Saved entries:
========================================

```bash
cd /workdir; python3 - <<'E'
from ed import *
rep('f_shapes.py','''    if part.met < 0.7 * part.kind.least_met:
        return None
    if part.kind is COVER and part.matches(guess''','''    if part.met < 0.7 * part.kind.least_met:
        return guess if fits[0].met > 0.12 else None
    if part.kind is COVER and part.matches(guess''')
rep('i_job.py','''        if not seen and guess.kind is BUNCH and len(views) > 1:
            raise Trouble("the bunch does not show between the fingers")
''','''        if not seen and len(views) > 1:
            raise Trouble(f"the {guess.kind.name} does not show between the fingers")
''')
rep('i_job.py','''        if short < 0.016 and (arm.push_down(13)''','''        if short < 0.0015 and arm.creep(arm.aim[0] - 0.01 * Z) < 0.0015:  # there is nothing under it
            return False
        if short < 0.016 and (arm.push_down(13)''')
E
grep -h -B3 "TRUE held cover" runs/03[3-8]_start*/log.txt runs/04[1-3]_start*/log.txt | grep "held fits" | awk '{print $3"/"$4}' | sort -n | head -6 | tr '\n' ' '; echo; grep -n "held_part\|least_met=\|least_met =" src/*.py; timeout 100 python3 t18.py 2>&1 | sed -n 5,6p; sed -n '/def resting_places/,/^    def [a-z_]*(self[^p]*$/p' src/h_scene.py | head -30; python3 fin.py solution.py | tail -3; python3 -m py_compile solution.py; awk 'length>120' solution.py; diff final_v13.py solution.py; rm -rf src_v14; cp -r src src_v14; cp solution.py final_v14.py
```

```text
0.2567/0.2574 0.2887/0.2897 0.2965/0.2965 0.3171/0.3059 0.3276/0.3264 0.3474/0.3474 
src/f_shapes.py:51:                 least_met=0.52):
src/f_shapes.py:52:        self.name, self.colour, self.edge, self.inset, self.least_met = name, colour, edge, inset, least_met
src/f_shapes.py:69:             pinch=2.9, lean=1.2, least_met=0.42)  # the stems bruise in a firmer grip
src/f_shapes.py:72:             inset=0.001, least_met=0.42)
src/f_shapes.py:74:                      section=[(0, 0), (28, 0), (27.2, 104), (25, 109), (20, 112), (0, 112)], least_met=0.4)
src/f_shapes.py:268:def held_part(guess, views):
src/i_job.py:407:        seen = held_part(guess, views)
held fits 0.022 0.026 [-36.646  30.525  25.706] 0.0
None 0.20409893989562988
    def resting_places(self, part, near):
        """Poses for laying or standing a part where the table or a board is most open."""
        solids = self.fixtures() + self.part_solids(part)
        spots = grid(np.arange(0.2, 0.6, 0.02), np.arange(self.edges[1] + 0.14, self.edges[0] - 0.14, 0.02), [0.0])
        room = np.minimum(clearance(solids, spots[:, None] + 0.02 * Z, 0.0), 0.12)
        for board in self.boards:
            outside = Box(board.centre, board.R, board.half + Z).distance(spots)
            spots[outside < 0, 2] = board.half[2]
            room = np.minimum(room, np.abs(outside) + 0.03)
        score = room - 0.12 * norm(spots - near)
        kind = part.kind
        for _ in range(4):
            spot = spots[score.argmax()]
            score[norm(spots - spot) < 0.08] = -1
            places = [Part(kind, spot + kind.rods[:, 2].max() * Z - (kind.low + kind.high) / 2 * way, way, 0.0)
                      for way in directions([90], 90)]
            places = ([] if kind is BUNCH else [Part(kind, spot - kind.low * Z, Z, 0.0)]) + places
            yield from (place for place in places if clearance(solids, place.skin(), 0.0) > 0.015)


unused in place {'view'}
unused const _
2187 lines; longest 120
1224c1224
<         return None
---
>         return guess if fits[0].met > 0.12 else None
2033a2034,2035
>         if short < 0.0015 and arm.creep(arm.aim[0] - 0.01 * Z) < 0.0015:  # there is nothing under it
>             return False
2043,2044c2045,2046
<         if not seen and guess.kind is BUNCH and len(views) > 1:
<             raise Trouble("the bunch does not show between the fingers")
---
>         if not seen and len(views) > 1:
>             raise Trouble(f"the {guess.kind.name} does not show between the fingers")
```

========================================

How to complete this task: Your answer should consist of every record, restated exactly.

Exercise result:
```bash
cd /workdir; python3 - <<'E'
from ed import *
rep('f_shapes.py','''    if part.met < 0.7 * part.kind.least_met:
        return None
    if part.kind is COVER and part.matches(guess''','''    if part.met < 0.7 * part.kind.least_met:
        return guess if fits[0].met > 0.12 else None
    if part.kind is COVER and part.matches(guess''')
rep('i_job.py','''        if not seen and guess.kind is BUNCH and len(views) > 1:
            raise Trouble("the bunch does not show between the fingers")
''','''        if not seen and len(views) > 1:
            raise Trouble(f"the {guess.kind.name} does not show between the fingers")
''')
rep('i_job.py','''        if short < 0.016 and (arm.push_down(13)''','''        if short < 0.0015 and arm.creep(arm.aim[0] - 0.01 * Z) < 0.0015:  # there is nothing under it
            return False
        if short < 0.016 and (arm.push_down(13)''')
E
grep -h -B3 "TRUE held cover" runs/03[3-8]_start*/log.txt runs/04[1-3]_start*/log.txt | grep "held fits" | awk '{print $3"/"$4}' | sort -n | head -6 | tr '\n' ' '; echo; grep -n "held_part\|least_met=\|least_met =" src/*.py; timeout 100 python3 t18.py 2>&1 | sed -n 5,6p; sed -n '/def resting_places/,/^    def [a-z_]*(self[^p]*$/p' src/h_scene.py | head -30; python3 fin.py solution.py | tail -3; python3 -m py_compile solution.py; awk 'length>120' solution.py; diff final_v13.py solution.py; rm -rf src_v14; cp -r src src_v14; cp solution.py final_v14.py
```

```text
0.2567/0.2574 0.2887/0.2897 0.2965/0.2965 0.3171/0.3059 0.3276/0.3264 0.3474/0.3474 
src/f_shapes.py:51:                 least_met=0.52):
src/f_shapes.py:52:        self.name, self.colour, self.edge, self.inset, self.least_met = name, colour, edge, inset, least_met
src/f_shapes.py:69:             pinch=2.9, lean=1.2, least_met=0.42)  # the stems bruise in a firmer grip
src/f_shapes.py:72:             inset=0.001, least_met=0.42)
src/f_shapes.py:74:                      section=[(0, 0), (28, 0), (27.2, 104), (25, 109), (20, 112), (0, 112)], least_met=0.4)
src/f_shapes.py:268:def held_part(guess, views):
src/i_job.py:407:        seen = held_part(guess, views)
held fits 0.022 0.026 [-36.646  30.525  25.706] 0.0
None 0.20409893989562988
    def resting_places(self, part, near):
        """Poses for laying or standing a part where the table or a board is most open."""
        solids = self.fixtures() + self.part_solids(part)
        spots = grid(np.arange(0.2, 0.6, 0.02), np.arange(self.edges[1] + 0.14, self.edges[0] - 0.14, 0.02), [0.0])
        room = np.minimum(clearance(solids, spots[:, None] + 0.02 * Z, 0.0), 0.12)
        for board in self.boards:
            outside = Box(board.centre, board.R, board.half + Z).distance(spots)
            spots[outside < 0, 2] = board.half[2]
            room = np.minimum(room, np.abs(outside) + 0.03)
        score = room - 0.12 * norm(spots - near)
        kind = part.kind
        for _ in range(4):
            spot = spots[score.argmax()]
            score[norm(spots - spot) < 0.08] = -1
            places = [Part(kind, spot + kind.rods[:, 2].max() * Z - (kind.low + kind.high) / 2 * way, way, 0.0)
                      for way in directions([90], 90)]
            places = ([] if kind is BUNCH else [Part(kind, spot - kind.low * Z, Z, 0.0)]) + places
            yield from (place for place in places if clearance(solids, place.skin(), 0.0) > 0.015)


unused in place {'view'}
unused const _
2187 lines; longest 120
1224c1224
<         return None
---
>         return guess if fits[0].met > 0.12 else None
2033a2034,2035
>         if short < 0.0015 and arm.creep(arm.aim[0] - 0.01 * Z) < 0.0015:  # there is nothing under it
>             return False
2043,2044c2045,2046
<         if not seen and guess.kind is BUNCH and len(views) > 1:
<             raise Trouble("the bunch does not show between the fingers")
---
>         if not seen and len(views) > 1:
>             raise Trouble(f"the {guess.kind.name} does not show between the fingers")
```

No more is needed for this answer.